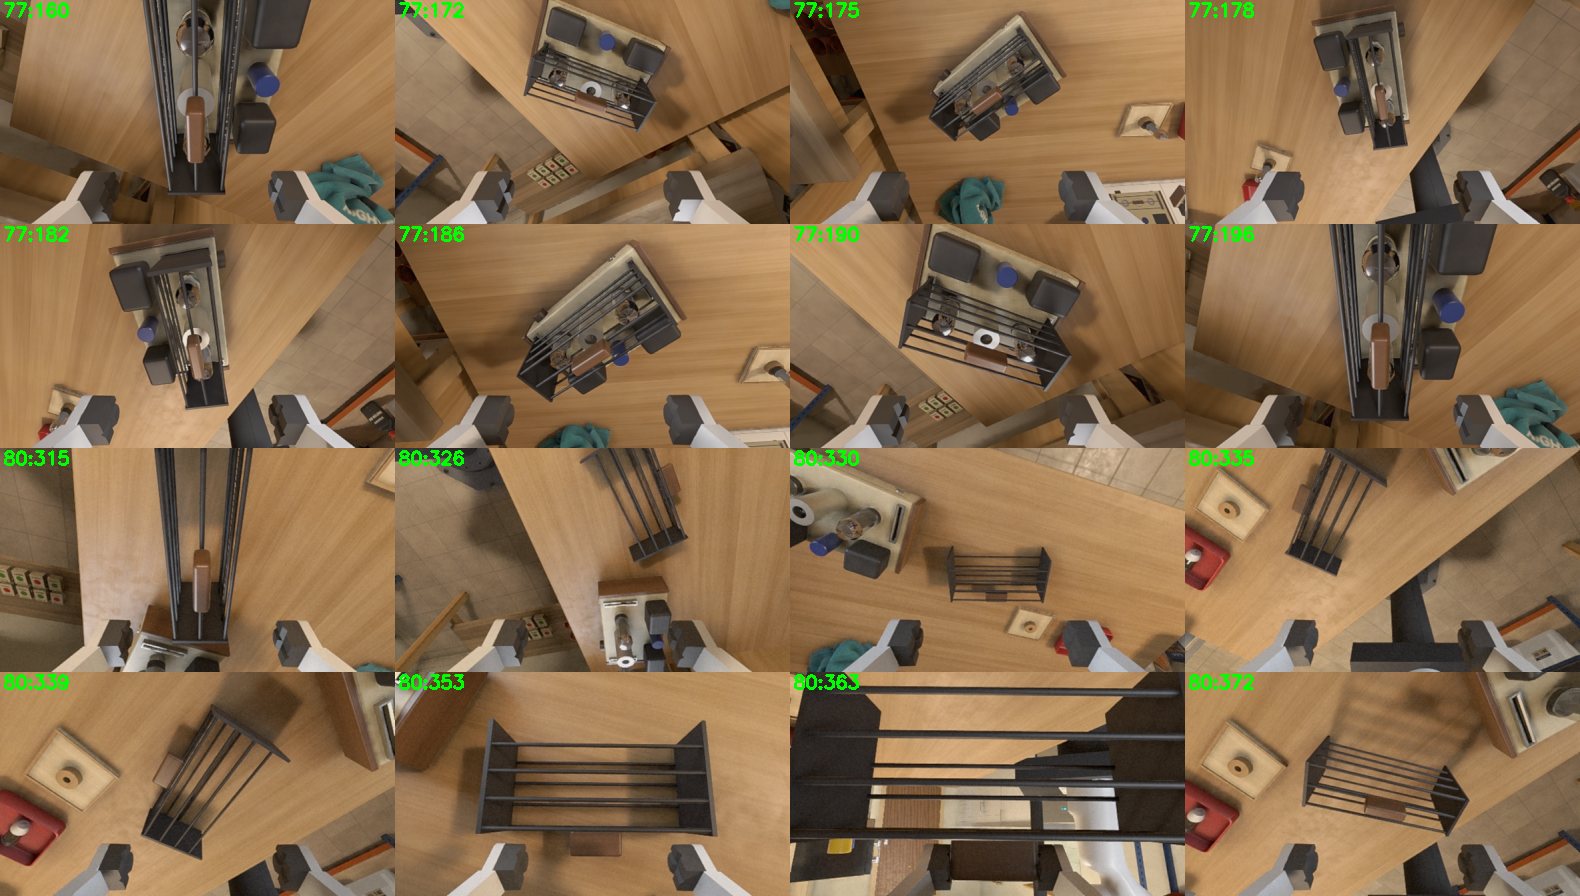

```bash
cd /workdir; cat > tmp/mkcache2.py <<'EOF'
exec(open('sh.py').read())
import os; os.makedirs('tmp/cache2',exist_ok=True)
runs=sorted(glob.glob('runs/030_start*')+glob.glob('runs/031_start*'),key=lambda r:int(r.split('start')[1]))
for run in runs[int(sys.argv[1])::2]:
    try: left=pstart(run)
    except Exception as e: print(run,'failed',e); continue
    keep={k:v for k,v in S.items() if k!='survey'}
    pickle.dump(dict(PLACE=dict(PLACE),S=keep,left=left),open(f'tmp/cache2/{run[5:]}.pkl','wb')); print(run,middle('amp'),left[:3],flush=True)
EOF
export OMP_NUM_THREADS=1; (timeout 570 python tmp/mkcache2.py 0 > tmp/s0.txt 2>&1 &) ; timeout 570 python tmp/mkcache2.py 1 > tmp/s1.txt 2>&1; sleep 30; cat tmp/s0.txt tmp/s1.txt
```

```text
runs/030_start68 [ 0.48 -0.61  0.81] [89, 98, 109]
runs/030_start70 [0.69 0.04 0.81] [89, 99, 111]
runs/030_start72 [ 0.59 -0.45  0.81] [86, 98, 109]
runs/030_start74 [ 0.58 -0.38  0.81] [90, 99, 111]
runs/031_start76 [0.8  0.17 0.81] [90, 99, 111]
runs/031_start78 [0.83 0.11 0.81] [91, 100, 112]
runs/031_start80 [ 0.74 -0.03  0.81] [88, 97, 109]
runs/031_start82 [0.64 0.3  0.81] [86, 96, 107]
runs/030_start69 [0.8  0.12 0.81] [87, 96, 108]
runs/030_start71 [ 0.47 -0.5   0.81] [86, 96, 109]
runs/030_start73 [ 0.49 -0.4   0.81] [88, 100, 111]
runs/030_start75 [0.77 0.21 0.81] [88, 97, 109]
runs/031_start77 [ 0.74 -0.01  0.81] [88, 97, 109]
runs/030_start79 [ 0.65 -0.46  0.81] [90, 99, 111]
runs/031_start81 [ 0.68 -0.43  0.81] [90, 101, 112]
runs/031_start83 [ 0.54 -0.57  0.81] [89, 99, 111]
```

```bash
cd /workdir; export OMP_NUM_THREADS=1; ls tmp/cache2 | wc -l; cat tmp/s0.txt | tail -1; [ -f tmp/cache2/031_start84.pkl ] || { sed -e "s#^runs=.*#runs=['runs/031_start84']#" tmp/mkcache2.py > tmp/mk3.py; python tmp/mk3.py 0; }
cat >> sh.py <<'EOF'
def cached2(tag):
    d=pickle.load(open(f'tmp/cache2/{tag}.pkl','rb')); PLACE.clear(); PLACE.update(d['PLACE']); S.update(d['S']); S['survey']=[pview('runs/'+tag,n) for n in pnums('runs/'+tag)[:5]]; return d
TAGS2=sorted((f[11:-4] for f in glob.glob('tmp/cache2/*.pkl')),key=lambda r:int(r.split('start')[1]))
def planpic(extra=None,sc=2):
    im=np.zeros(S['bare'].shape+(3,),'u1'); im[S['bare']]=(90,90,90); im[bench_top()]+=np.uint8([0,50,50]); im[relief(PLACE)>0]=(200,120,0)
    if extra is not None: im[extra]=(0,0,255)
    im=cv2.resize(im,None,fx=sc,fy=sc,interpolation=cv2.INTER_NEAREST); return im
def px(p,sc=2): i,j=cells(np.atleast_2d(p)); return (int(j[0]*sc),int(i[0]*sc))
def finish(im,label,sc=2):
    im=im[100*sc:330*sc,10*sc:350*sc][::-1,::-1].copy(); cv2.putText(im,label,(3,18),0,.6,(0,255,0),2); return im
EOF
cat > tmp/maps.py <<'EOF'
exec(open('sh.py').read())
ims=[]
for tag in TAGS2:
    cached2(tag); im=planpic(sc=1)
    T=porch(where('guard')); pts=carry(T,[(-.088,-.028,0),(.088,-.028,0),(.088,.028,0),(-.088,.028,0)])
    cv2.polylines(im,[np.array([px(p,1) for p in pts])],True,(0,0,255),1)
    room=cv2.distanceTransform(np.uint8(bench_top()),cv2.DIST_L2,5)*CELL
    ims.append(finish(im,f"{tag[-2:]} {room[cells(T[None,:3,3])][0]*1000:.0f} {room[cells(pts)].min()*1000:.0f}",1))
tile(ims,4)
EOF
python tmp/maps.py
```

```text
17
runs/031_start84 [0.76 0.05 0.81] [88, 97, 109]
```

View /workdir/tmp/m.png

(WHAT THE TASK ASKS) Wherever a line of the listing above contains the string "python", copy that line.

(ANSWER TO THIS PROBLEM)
export OMP_NUM_THREADS=1; (timeout 570 python tmp/mkcache2.py 0 > tmp/s0.txt 2>&1 &) ; timeout 570 python tmp/mkcache2.py 1 > tmp/s1.txt 2>&1; sleep 30; cat tmp/s0.txt tmp/s1.txt
cd /workdir; export OMP_NUM_THREADS=1; ls tmp/cache2 | wc -l; cat tmp/s0.txt | tail -1; [ -f tmp/cache2/031_start84.pkl ] || { sed -e "s#^runs=.*#runs=['runs/031_start84']#" tmp/mkcache2.py > tmp/mk3.py; python tmp/mk3.py 0; }
python tmp/maps.py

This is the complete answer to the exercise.